Jiayi
Chen,
PhD
candidate
David
R.
Cheriton
School
of
Computer
Science
Smartphone loss affects millions of users each year and causes significant monetary and data losses. Device tracking services (e.g., Google's "Find My Device") enable the device owner to secure or recover a lost device, but these services can be easily circumvented by the person who finds the device. An effective smartphone loss prevention solution should alert the owner before they leave the premises without the phone.
We present Chaperone, an open source, real-time smartphone loss prevention system that does not require additional hardware. Chaperone adopts active acoustic sensing to detect the user's departure via the built-in speaker and microphone. It is designed to robustly operate in real-world scenarios characterized by bursting high-frequency noise, bustling crowds, and diverse environmental layouts. We evaluate Chaperone by conducting over 1,100 experiments at a variety of locations including coffee shops, restaurants, offices, transit stations, and cars under different testing conditions.

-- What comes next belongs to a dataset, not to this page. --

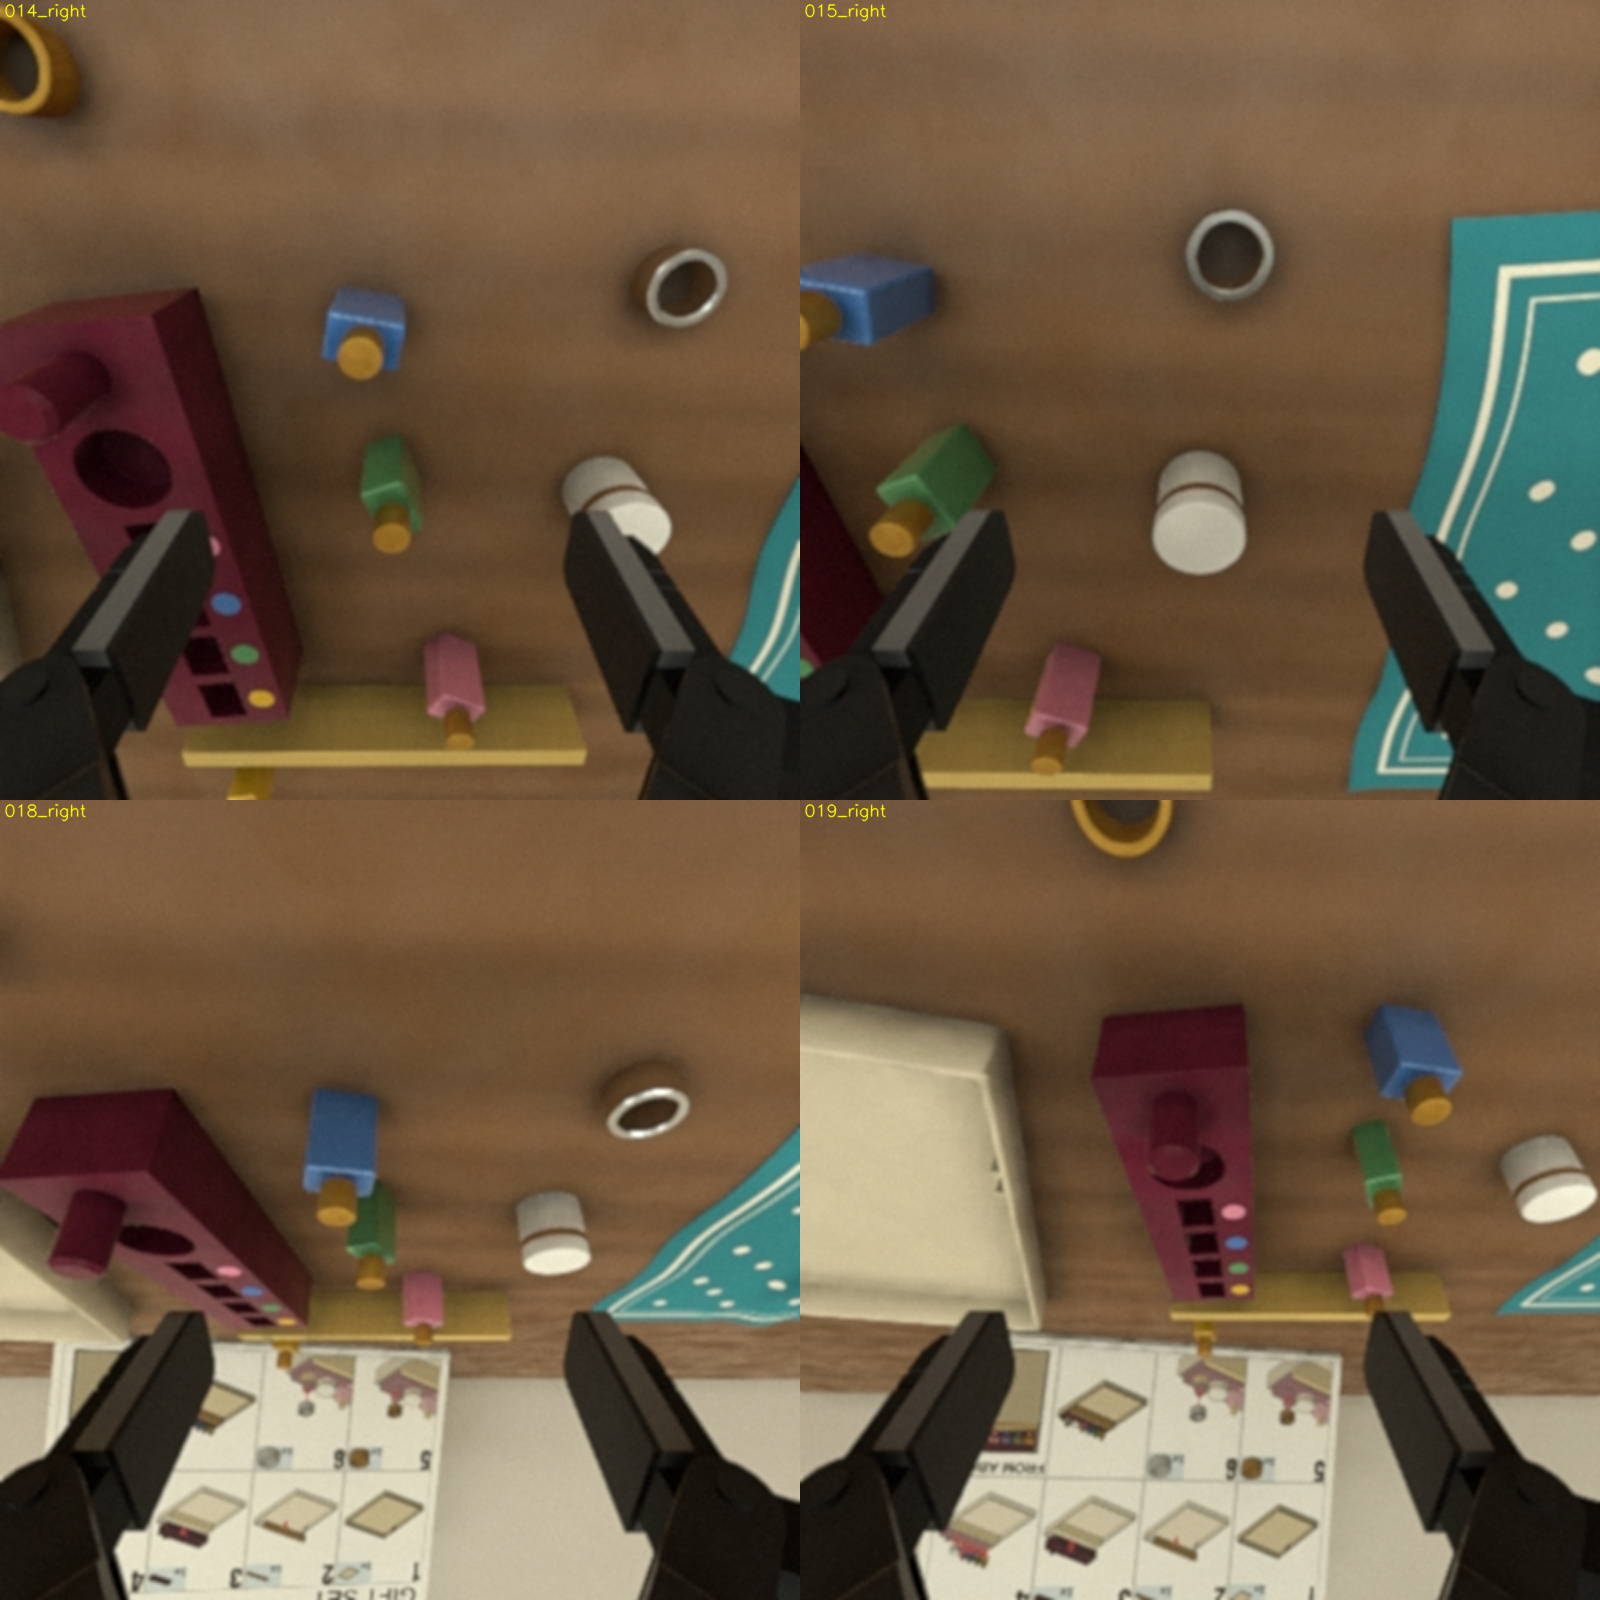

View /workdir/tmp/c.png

Our evaluation shows that Chaperone provides an overall precision of 96.2% and an overall recall of 97.5% for device loss detection. Furthermore, Chaperone is able to detect smartphone loss and alert the device owner within one second for 95% of the successful detection cases. Finally, we provide an implementation of Chaperone as a standalone smartphone app and show that it has an acceptable battery consumption rate of 5.6% per hour during active acoustic sensing.